Eight Palestinians were killed during the savage assault--including two children, who died when an Israeli helicopter fired a missile into a crowd. The Israeli army said that it went into Rafah after receiving intelligence that Palestinian forces were trying to move anti-tank and anti-aircraft missiles into Gaza through tunnels that reach under the border into neighboring Egypt.

In the process of closing three tunnels, more than 100 homes were demolished, leaving about 1,500 people homeless. Israeli officials callously dismissed the scale of the devastation, claiming that only a few buildings had been "deliberately" demolished--and that the rest had been destroyed when Israeli forces "were forced to return fire."

Underlying this transparent lie is the claim, accepted wholesale in Washington, that Israel is justified in attacking if it thinks that Palestinians are "smuggling" weapons from Egypt--as if Palestinians living in an occupied territory have no right to defend themselves in the face of Israel's massive military might.

Israel's dramatic escalation of its war against the Palestinians won the open endorsement of the U.S. government. In recent weeks, the U.S. has vetoed or threatened to veto several United Nations (UN) Security Council resolutions that condemn Israel's violations of international law--including its recent threats to assassinate Palestinian Authority President Yasser Arafat and its missile strike against Syria two weeks ago.

Most recently, the U.S. threatened to veto a UN resolution condemning Israel's construction of a massive separation wall that is slicing through Palestinian territory in the West Bank, cutting off farmers from their lands and Palestinian villages from one another. What's more, Israeli Prime Minister Ariel Sharon last week authorized the construction of 600 new homes in Israeli settlements in the West Bank--a violation of international law, and the U.S.-backed "road map" to Middle East "peace," which calls for the dismantling of these settlements.

The timing of Sharon's decision is hardly surprising. Earlier this year, Congress approved a $9 billion loan guarantee package to Israel for the next three years--on the condition that $1 would be subtracted from the loan guarantees for every dollar that Israel spends on building settlements.

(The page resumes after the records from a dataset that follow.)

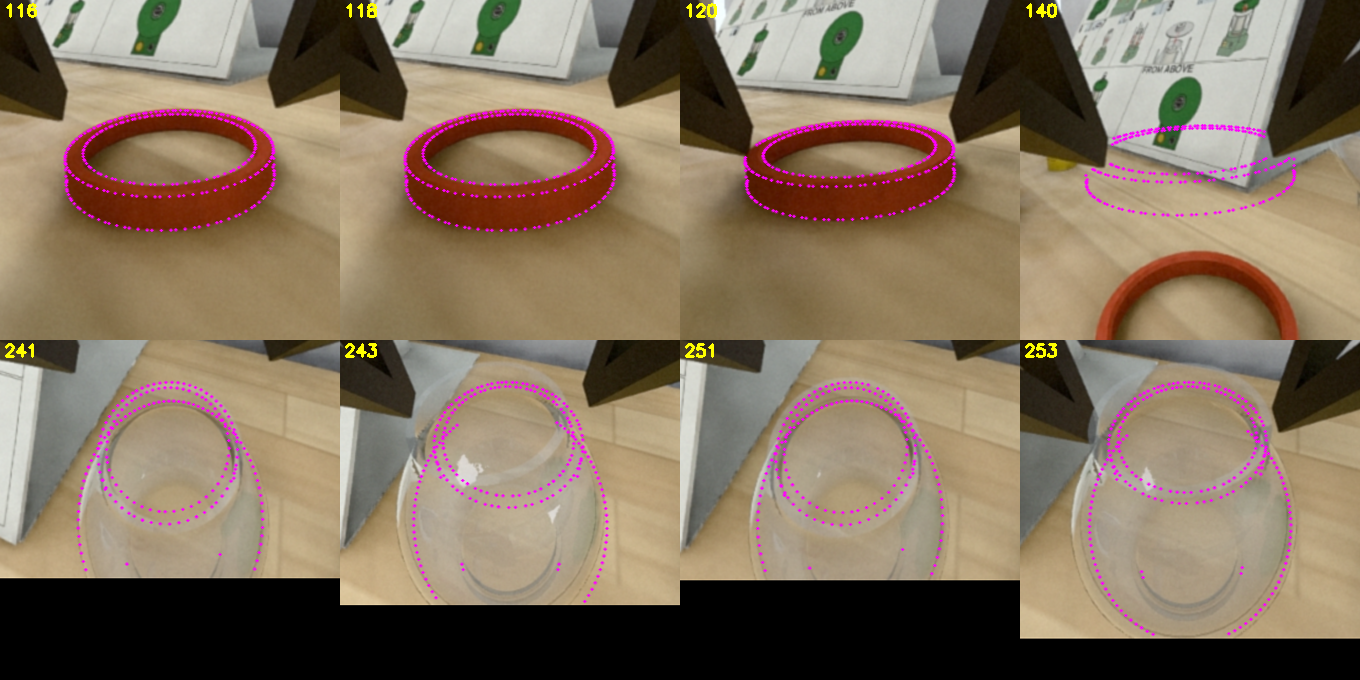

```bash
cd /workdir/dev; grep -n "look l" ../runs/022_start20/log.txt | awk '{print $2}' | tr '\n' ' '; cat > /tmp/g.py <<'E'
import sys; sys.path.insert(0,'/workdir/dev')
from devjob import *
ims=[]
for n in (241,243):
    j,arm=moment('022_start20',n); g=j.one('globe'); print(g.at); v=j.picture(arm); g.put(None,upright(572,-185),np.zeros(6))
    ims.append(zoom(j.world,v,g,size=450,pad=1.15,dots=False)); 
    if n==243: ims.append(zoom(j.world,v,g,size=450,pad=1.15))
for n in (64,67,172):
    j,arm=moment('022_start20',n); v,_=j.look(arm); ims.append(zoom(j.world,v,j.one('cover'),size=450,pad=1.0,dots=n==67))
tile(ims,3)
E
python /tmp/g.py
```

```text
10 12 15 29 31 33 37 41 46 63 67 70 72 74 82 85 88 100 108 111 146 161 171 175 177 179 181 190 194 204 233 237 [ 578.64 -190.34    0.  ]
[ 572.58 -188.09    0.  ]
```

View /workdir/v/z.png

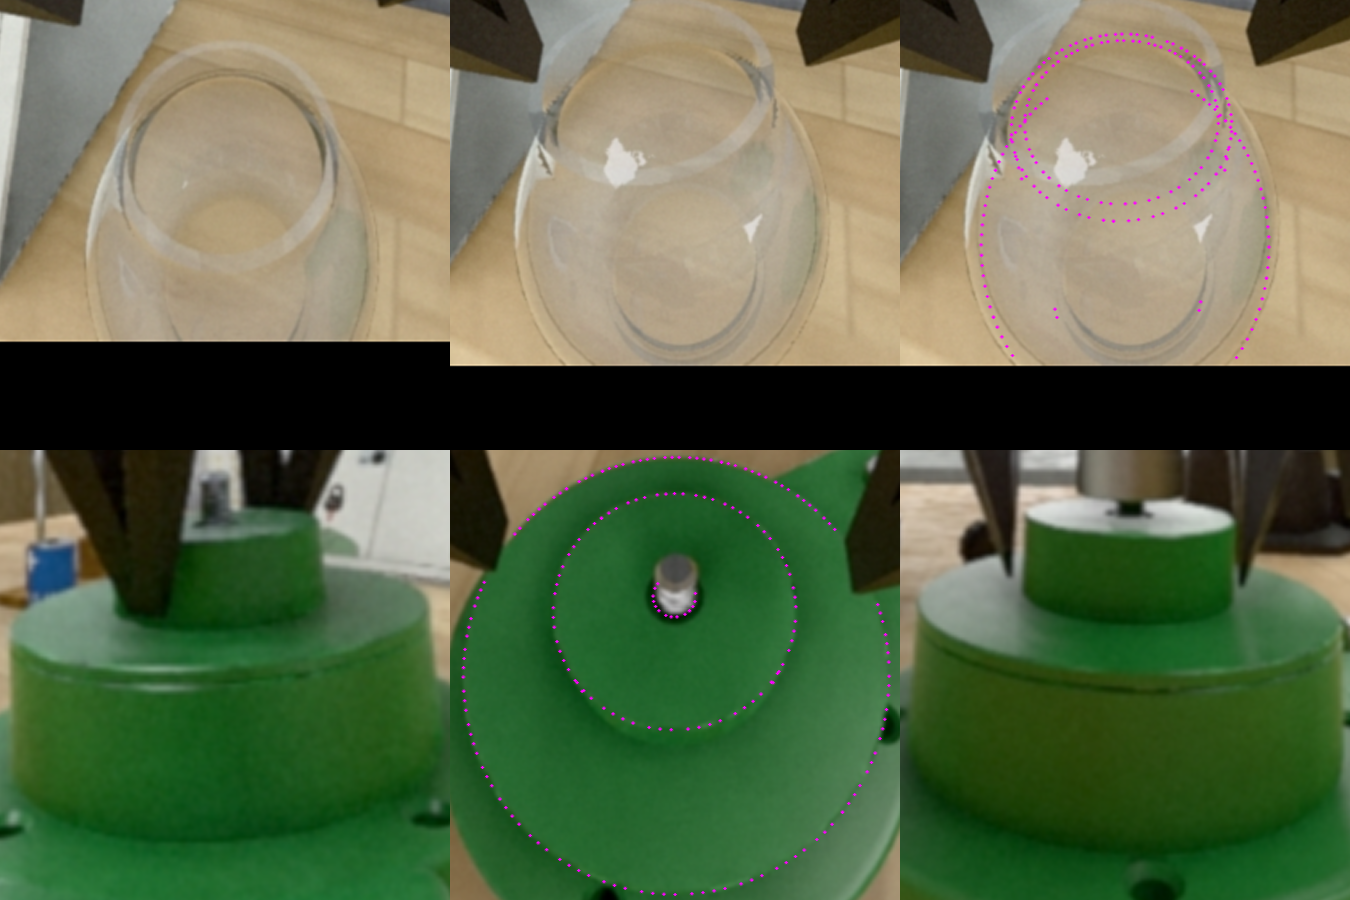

But the Bush administration--with the unspoken blessing of Congress--failed to report by the September 30 deadline how much should be deducted from the guarantees--effectively turning a blind eye to Israel's violations of the loan terms. With rumors swirling that Arafat has suffered a heart attack or has stomach cancer, Israeli authorities are gloating that their sworn enemy may soon "depart" from the political scene.

But for now, Arafat is still strong enough to shape the Cabinet being assembled by newly appointed Palestinian Prime Minister Ahmed Qureia, who is now threatening to quit after just a week at his post because of the squabbles with Arafat. The U.S. and Israel are complaining about Arafat's "iron grip" and demanding "political reforms." But what they mean by "reform" is the installation of a weak prime minister, independent of Arafat, who can be pressured to surrender to all of Israel's terms--including disarming the Islamic militant group Hamas, even if such a move sparks a Palestinian civil war.

For years, Israel has portrayed Arafat as the mastermind of every act of resistance to Israel's rule in the Occupied Territories. But the truth is that Israel's occupation itself--its humiliating treatment of Palestinians, its suffocating siege of Palestinian villages, its strangulation of the Palestinian economy, its home demolitions, its land confiscations, its destruction of Palestinian orchards, its assassinations of Palestinian political leaders--is the source of the opposition.

All colonial projects breed resentment, resistance and revolt. And until Palestine has a democratic government that guarantees equal rights to all who live there, the resistance will continue.